Выбрать главу

Ленин развивает именно эту радикальную линию в марксизме, которая на Западе упирается как раз в то самое «бытие», по Марксу определяющее «сознание» — развитую правовую и гражданско-городскую культуру, которая встает на пути у нигилистического метафизического (контр-инициатического) устремления. А вот в России она не только не сталкивается с такими препятствиями, но все ее реалии, весь ее дух, пронизанный нигилизмом, способствуют развитию этой линии в предельном виде.

Вопрос об «ортодоксальности» или «гетеродоксальности» ленинской версии марксизма непосредственно связан с проблемой «формы политической религии», той ее «церкви, которую создал Ленин в виде своей „партии нового типа“». Действительно, в этом многие критики Ленина увидели бланкистское искажение марксизма. Ведь созданный Марксом Первый Интернационал не представлял собой вертикально интегрированное объединение структуралистских партий, но, скорее, как сказали бы сейчас, был типичным «сетевым сообществом». Был бы Маркс рад тому, чем, претендуя на преемственность с его детищем, Интернационал стал в его ленинском изводе? Тут остается только гадать — с одной стороны, он мог бы ужаснуться полному испарению из него плюралистической европейской культуры, с другой стороны, порадоваться тому, что ему удалось в расширенном виде реализовать и мультиплицировать модель Парижской коммуны, чья борьба так вдохновила его, и чего не удавалось при существовании Коммунистического Интернационала в рыхлом, «сетевом» виде.

Получилось так, что коммунизм смог победить именно как «религиозный» коммунизм, но вопрос в том, почему он оказался «церковным», а не «общинным» (советским в подлинном смысле этого слова). Дело в том, что спонтанные, демократические коммунальные революции возможны, но только как локальные или национальные, какими в общем-то и были французские — и якобинская революция, и Парижская коммуна. Запрос на такую революцию зрел и в России, и впервые был озвучен не марксистами, а народниками, в том числе в лице их авангардистского крыла. Однако придя к пониманию капитализма и империализма как единой (при всех внутренних противоречиях) гегемонистской системы, радикальные марксисты пришли к выводу, что и сопротивление ей должно быть таким же единым. А так как опыт той же Парижской коммуны и аналогичных ей восстаний показывал, что локальные спонтанные движения с собственной повесткой вроде народничества на эту роль не годятся, из этого следовала необходимость создания интернациональной структуры с единой идеологией и методологией, которой должны следовать ее национальные подразделения.

Конечно, это была уже идея «церкви», причем, не «поместной», а «вселенской», универсальной. Создателем этой «церкви» и стал «аятолла Ленин», как его метко окрестил один русский публицист, учитывая очевидные параллели в политических биографиях между ним и его иранской «реинкарнацией».

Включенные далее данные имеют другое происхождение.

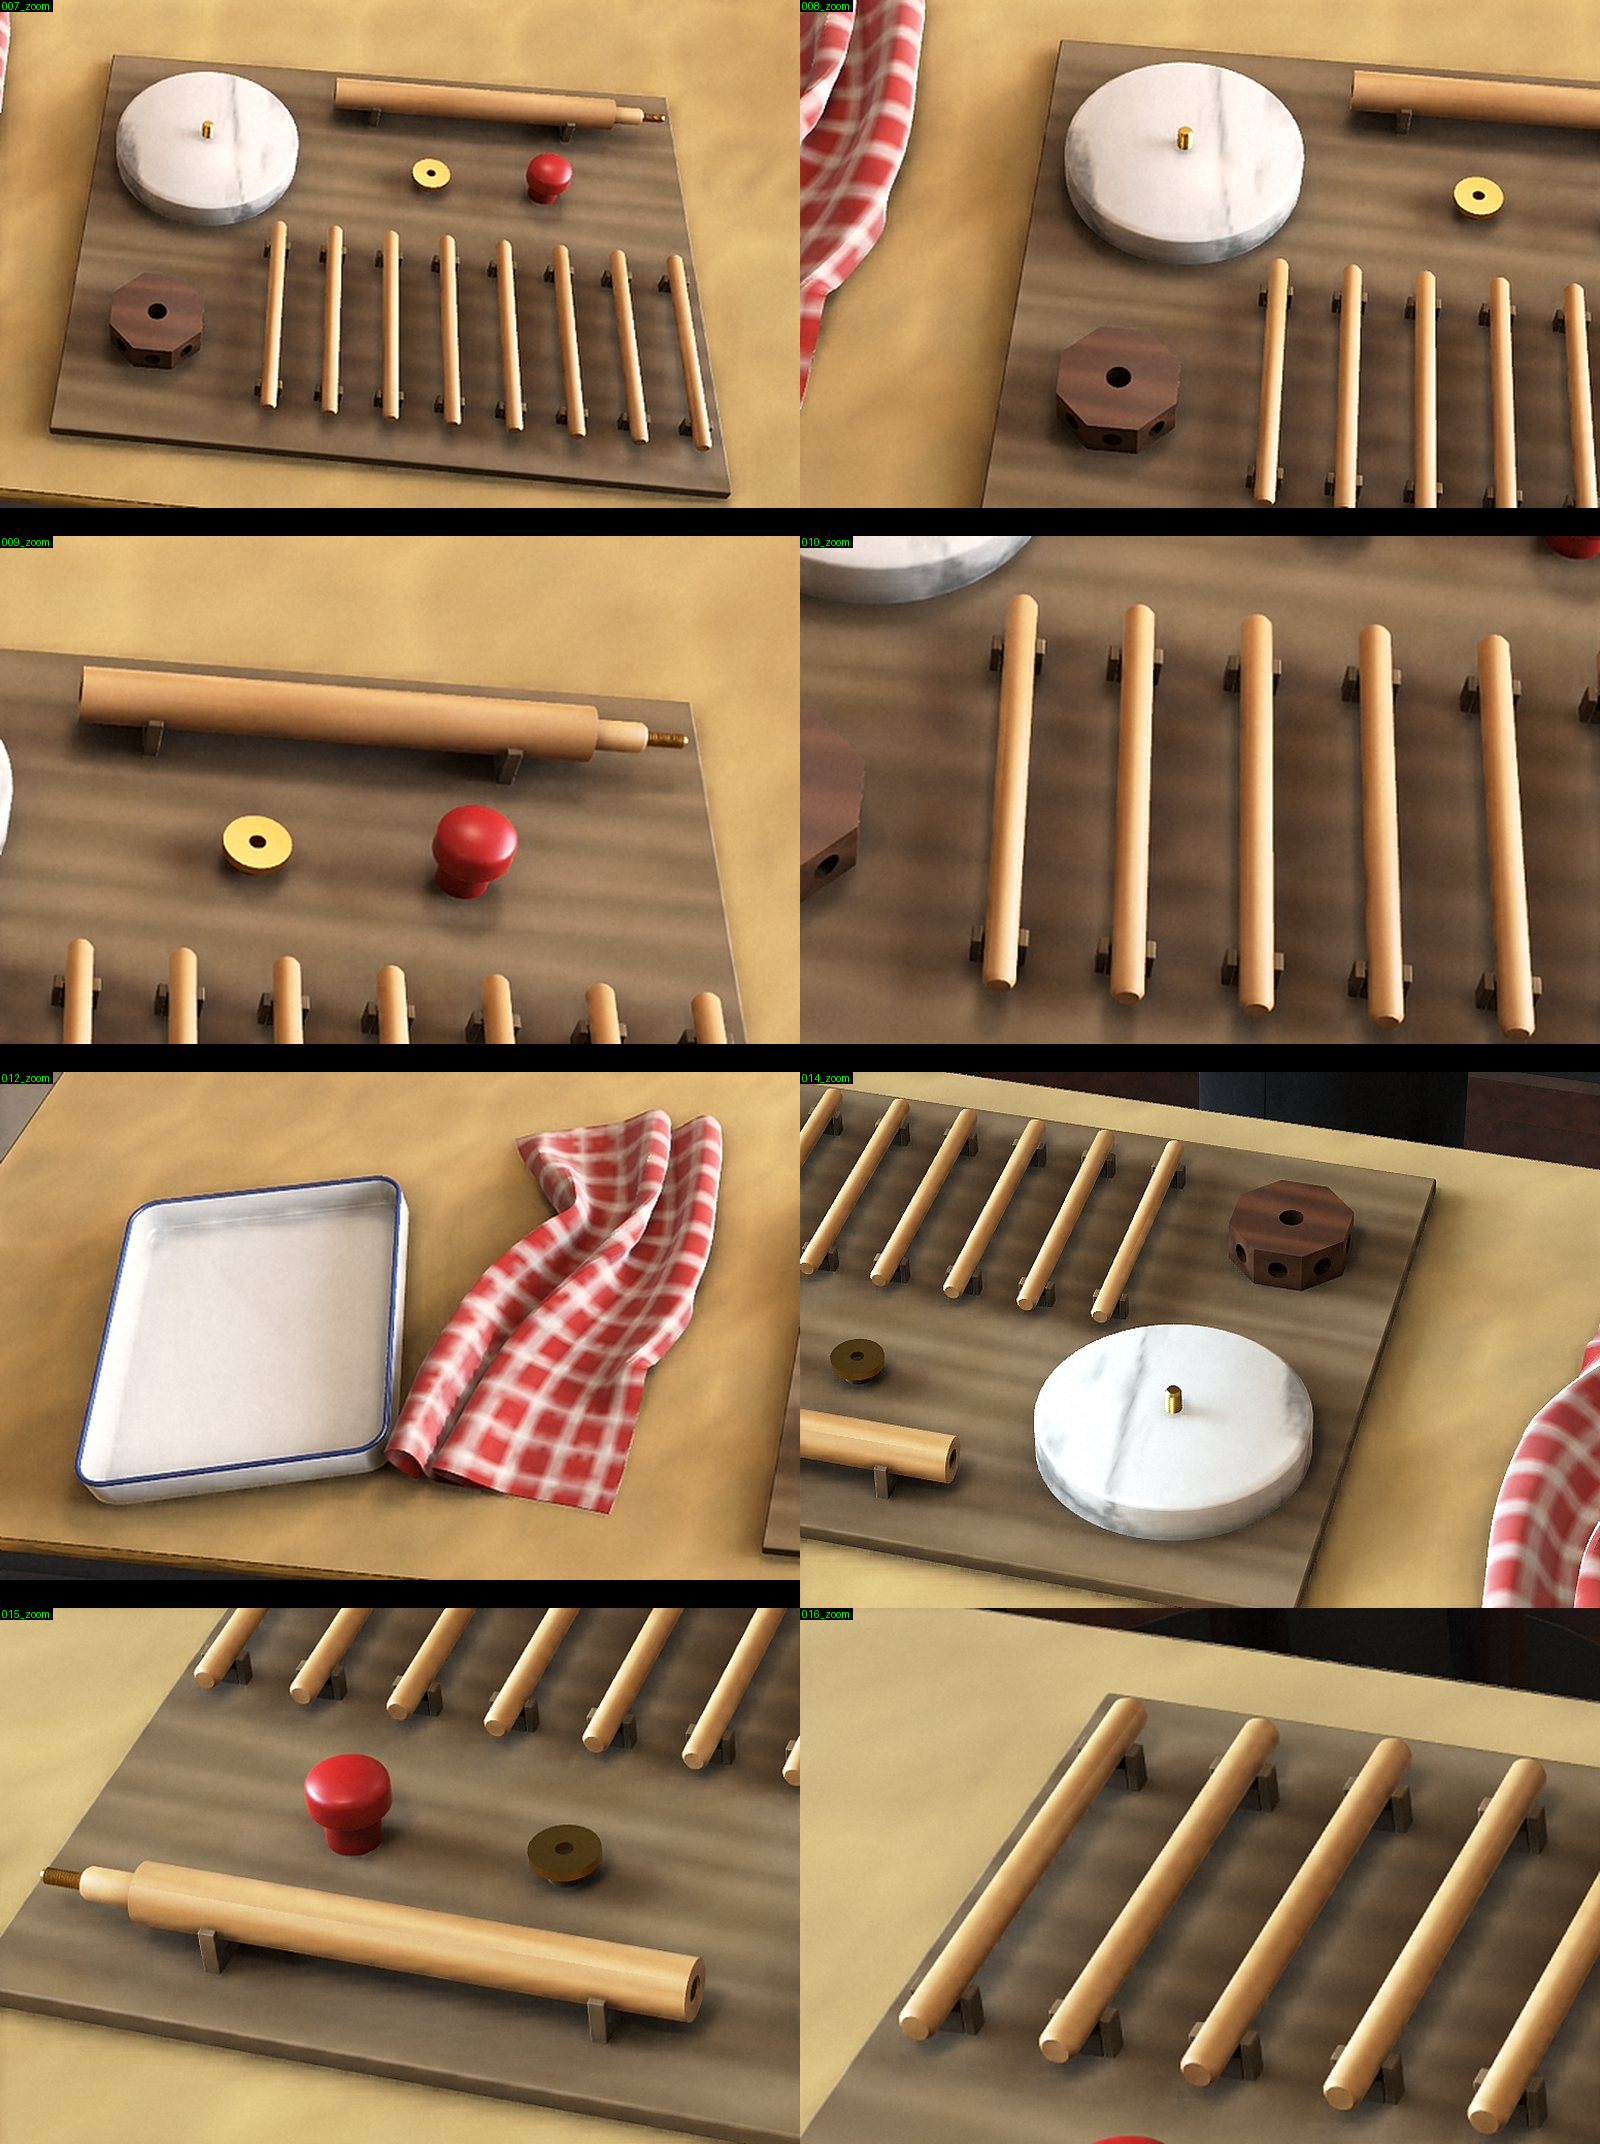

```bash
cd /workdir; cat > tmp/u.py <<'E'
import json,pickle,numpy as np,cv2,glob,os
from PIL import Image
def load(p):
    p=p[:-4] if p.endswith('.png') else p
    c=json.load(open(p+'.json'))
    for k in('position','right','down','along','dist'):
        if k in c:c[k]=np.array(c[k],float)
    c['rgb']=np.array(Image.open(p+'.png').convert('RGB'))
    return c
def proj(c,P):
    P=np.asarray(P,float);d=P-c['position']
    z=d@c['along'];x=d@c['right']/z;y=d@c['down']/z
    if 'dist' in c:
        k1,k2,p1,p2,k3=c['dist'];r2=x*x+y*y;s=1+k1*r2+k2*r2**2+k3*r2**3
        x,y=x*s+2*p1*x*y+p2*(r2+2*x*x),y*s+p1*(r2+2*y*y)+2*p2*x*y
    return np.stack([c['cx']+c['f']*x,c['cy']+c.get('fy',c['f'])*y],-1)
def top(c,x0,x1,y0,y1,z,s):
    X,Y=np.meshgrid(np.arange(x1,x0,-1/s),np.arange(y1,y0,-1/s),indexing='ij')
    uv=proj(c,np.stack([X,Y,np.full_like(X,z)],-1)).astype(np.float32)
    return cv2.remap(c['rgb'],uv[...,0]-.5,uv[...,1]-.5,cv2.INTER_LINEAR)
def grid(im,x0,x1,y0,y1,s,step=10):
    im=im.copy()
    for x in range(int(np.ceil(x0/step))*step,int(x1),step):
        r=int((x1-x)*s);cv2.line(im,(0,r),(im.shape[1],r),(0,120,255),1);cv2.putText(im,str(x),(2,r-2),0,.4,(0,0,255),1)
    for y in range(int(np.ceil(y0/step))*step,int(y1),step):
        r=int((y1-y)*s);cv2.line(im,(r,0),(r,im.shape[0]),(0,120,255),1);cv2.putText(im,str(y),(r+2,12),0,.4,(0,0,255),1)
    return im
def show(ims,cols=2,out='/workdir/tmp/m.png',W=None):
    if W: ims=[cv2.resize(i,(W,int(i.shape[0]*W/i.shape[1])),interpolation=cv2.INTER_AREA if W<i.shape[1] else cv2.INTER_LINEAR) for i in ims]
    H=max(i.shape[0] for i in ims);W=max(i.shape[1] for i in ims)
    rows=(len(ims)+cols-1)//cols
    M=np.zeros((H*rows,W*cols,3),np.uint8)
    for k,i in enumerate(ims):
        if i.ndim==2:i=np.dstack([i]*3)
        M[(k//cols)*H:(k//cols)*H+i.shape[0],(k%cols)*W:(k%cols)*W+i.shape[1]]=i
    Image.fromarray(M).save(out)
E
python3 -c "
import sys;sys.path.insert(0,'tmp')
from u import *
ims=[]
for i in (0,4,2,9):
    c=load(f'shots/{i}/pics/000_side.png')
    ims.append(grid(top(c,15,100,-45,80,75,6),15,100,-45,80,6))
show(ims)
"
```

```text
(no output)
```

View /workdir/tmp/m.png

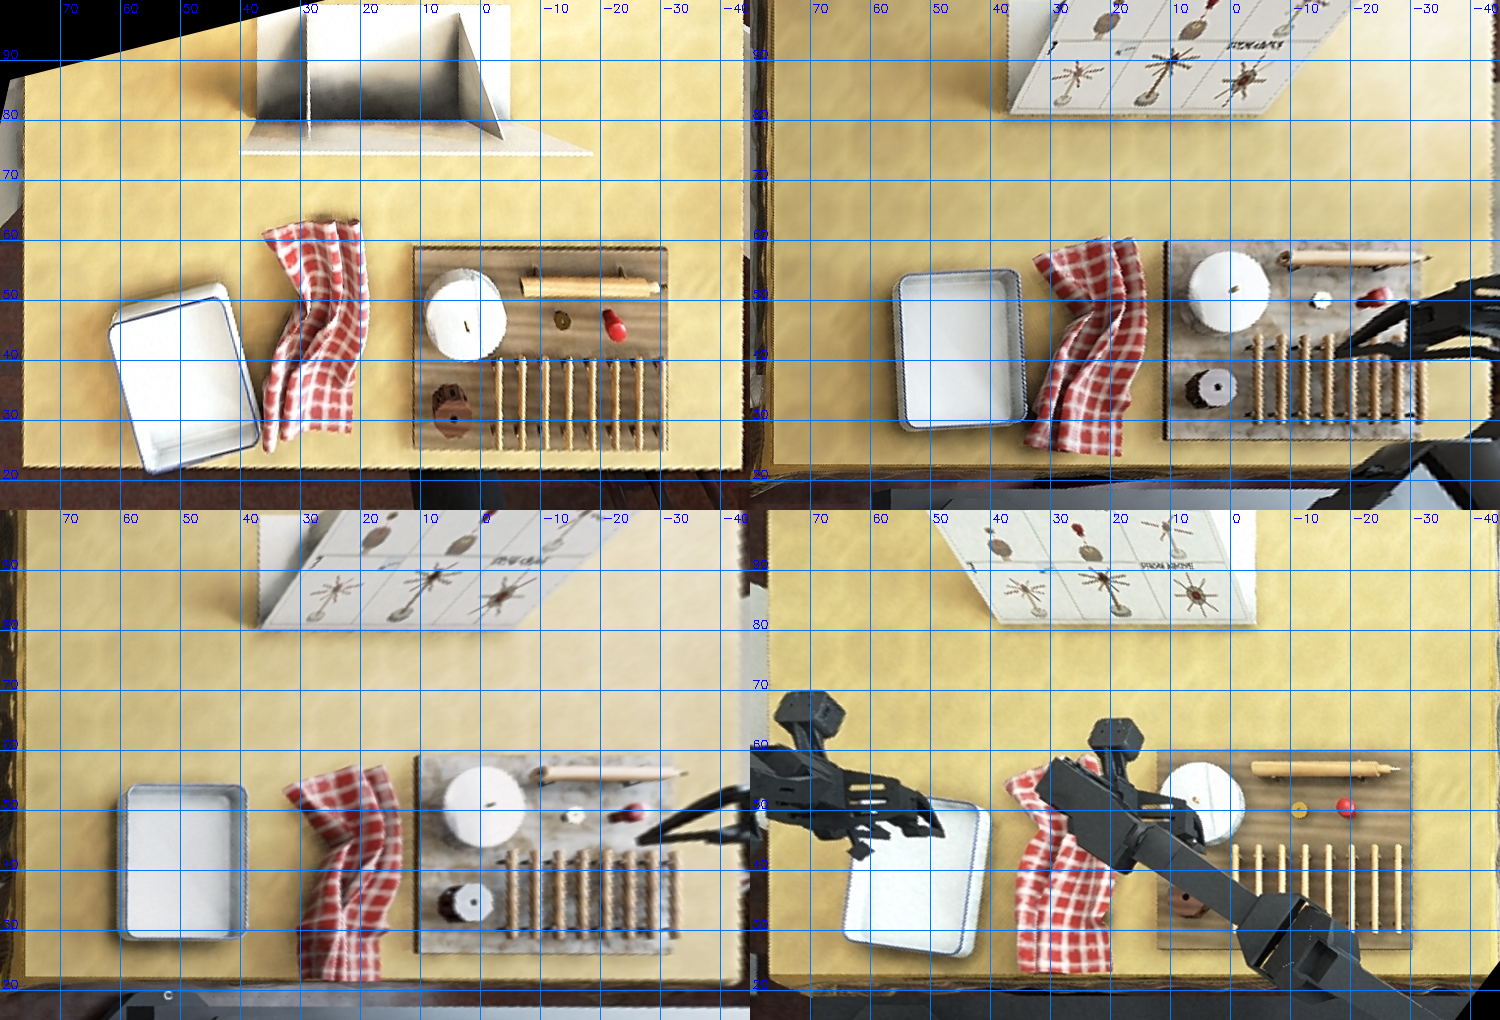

Ленин — не «пророк» коммунистического «бога», вещающий откровениями, а харизматический «клирик», которому приходится формировать «ортодоксию» в постоянном разоблачении «еретиков». «Есть в Ленине керженский дух, игуменский окрик в декретах, как будто истоки разрух он ищет в „Поморских ответах“», — писал об этом Николай Клюев, но принципиальная разница заключается в том, что русское староверие в итоге как раз эволюционировало в национальную сетевую систему, что особенно ярко проявилось в его беспоповских согласах, в то время как Ленин создал мегаломанскую вселенскую «церковь» римского типа. Ленин в общем-то и держал солидную интеллектуальную планку «вселенской церкви», подразумевающую свободу дискуссий, которые чрезвычайно любил и использовал как средство утверждения своей «ортодоксии». Другое дело, что вел он их на полное морально-интеллектуальное уничтожение противника. При этом физически Ленин уничтожал противников все же не за их идеи, а только за их дела, то есть, противодействие его революции. Таким образом политическое насилие у него было еще отделено от идейного насилия, и если первое уже было массово-физическим, то второе скорее моральным. Но грань была весьма тонка, и на практике, конечно, начала стираться уже при нем, а если еще поддерживалась то только благодаря тому начавшему таять европеизированному культурному слою, представителями которого были и сам Ленин, и первые русские марксисты-ленинцы.